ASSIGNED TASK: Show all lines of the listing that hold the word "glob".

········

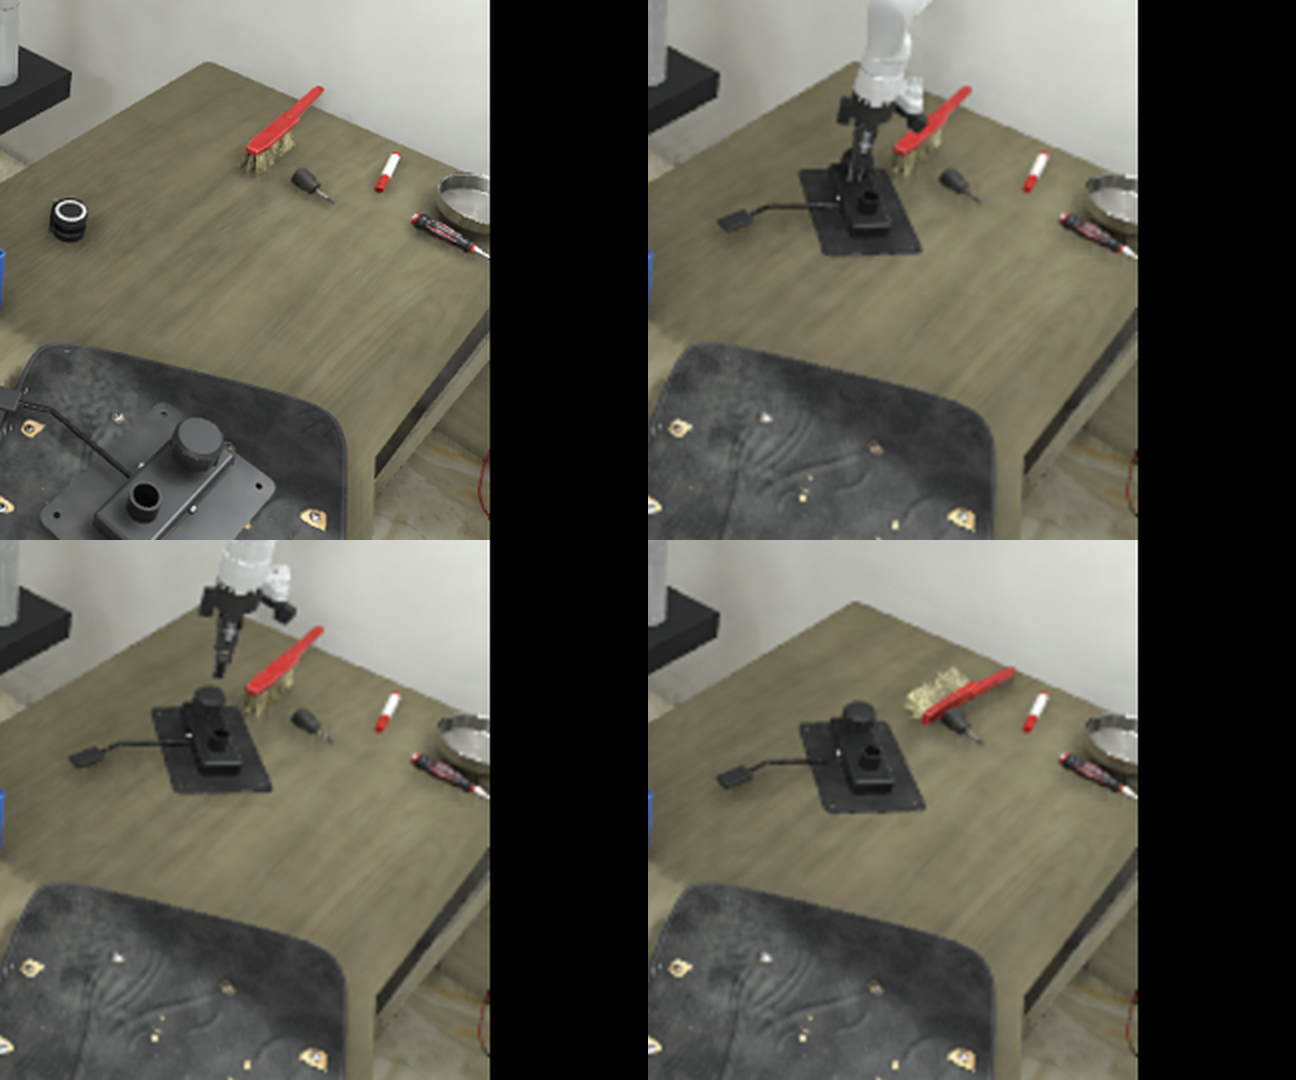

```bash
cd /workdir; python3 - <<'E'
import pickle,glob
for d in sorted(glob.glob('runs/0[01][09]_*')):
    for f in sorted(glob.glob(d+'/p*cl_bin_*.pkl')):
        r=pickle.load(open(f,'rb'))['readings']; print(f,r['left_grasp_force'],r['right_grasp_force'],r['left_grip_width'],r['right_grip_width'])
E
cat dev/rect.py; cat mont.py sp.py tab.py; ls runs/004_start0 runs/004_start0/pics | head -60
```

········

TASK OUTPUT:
import pickle,glob
for d in sorted(glob.glob('runs/0[01][09]_*')):
    for f in sorted(glob.glob(d+'/p*cl_bin_*.pkl')):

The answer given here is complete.